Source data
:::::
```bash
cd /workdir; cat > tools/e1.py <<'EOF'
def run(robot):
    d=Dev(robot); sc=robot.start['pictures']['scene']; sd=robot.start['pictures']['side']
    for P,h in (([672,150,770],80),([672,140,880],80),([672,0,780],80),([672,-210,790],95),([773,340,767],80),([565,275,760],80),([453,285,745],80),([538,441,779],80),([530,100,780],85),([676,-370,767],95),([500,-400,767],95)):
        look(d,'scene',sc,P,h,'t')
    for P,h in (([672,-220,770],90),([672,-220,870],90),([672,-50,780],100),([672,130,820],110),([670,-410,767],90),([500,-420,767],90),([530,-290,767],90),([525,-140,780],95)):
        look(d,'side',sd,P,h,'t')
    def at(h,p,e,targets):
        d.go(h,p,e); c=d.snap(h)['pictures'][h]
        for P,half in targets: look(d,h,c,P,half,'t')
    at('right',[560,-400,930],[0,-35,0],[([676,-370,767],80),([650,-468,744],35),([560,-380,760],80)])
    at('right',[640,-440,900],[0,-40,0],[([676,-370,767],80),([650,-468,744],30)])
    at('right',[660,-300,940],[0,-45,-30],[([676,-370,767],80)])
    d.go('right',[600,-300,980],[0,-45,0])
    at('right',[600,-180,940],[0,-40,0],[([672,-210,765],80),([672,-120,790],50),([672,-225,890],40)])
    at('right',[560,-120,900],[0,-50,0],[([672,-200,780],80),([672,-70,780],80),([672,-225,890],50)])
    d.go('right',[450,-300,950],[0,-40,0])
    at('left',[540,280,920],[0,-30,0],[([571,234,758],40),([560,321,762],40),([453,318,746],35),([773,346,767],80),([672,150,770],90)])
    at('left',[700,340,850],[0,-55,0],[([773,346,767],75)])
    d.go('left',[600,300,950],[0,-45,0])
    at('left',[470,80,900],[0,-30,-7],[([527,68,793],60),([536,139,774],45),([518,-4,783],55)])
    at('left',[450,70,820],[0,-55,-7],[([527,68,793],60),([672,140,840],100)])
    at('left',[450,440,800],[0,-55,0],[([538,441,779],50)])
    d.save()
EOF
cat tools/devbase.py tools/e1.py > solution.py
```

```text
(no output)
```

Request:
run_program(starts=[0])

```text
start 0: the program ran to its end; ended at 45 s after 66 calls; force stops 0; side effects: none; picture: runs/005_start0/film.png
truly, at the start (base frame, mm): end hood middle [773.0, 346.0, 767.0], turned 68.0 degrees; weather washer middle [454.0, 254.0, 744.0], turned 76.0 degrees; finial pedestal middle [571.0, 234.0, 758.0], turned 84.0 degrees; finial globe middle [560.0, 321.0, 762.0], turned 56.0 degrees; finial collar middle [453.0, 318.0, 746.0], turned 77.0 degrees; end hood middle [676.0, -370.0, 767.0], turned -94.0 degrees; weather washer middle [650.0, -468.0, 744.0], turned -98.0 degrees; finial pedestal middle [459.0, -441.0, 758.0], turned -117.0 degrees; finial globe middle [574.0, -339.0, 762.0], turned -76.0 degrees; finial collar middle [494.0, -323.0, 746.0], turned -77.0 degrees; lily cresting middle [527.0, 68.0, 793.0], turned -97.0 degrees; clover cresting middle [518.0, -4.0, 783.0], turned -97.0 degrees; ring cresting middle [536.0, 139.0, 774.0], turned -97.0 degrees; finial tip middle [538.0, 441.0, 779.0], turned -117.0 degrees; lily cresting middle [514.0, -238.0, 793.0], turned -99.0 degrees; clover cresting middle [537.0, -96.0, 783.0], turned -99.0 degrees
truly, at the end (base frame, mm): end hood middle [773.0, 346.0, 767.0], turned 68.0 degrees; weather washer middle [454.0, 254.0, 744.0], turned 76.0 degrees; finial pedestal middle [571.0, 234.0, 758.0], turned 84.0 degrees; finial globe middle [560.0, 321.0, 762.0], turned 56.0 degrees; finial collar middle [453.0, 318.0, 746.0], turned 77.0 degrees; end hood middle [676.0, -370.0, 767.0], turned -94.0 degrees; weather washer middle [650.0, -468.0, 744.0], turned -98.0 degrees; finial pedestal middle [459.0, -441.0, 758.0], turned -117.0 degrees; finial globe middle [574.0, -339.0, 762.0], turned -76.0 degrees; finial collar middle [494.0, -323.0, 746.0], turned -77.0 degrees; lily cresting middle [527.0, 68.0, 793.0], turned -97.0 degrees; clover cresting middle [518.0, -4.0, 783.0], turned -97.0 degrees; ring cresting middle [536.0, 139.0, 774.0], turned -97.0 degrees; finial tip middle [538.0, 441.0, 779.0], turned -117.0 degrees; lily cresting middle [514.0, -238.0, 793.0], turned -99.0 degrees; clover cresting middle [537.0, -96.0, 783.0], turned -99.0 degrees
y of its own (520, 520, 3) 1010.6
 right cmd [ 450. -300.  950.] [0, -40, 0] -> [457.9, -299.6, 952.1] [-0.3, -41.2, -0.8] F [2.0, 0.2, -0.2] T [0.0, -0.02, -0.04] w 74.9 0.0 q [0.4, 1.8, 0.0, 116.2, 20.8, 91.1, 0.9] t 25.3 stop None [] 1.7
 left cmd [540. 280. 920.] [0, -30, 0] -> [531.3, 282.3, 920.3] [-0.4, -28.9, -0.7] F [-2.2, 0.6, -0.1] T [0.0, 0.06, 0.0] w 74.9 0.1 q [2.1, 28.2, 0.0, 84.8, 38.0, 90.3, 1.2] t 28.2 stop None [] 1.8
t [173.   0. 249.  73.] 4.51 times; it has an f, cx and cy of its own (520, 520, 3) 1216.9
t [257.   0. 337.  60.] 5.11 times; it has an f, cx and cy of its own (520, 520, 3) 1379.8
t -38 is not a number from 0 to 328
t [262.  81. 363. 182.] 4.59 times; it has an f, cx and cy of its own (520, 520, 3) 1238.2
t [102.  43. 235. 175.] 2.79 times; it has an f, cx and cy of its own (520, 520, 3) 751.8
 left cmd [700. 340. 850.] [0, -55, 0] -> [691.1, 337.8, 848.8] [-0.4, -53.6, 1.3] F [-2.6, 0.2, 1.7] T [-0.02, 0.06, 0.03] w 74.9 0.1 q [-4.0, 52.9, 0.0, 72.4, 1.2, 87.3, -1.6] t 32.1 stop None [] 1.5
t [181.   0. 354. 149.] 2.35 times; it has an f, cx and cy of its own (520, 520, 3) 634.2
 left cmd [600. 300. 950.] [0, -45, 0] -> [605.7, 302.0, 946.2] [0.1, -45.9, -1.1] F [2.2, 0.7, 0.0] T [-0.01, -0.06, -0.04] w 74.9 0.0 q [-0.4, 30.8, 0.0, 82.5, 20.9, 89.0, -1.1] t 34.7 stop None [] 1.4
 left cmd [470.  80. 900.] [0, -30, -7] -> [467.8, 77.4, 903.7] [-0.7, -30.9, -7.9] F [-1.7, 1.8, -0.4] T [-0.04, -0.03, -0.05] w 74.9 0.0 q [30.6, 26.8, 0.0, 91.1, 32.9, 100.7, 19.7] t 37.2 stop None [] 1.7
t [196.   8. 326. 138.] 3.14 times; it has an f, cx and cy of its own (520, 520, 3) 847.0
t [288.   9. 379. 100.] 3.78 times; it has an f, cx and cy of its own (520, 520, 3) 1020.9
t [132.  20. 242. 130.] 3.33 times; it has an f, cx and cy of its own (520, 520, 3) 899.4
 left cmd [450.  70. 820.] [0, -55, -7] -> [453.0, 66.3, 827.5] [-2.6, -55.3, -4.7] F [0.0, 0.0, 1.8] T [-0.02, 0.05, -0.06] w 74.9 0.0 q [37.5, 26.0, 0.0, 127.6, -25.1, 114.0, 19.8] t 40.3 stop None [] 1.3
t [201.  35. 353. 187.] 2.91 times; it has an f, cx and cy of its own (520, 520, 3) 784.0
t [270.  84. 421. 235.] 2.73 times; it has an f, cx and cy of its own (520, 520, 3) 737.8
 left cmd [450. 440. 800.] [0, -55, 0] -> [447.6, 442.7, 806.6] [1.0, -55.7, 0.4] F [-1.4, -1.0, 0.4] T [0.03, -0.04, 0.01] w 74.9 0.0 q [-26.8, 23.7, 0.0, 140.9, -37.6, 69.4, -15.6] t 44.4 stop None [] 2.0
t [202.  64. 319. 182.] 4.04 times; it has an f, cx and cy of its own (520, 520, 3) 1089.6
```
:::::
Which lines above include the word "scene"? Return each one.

    d=Dev(robot); sc=robot.start['pictures']['scene']; sd=robot.start['pictures']['side']
        look(d,'scene',sc,P,h,'t')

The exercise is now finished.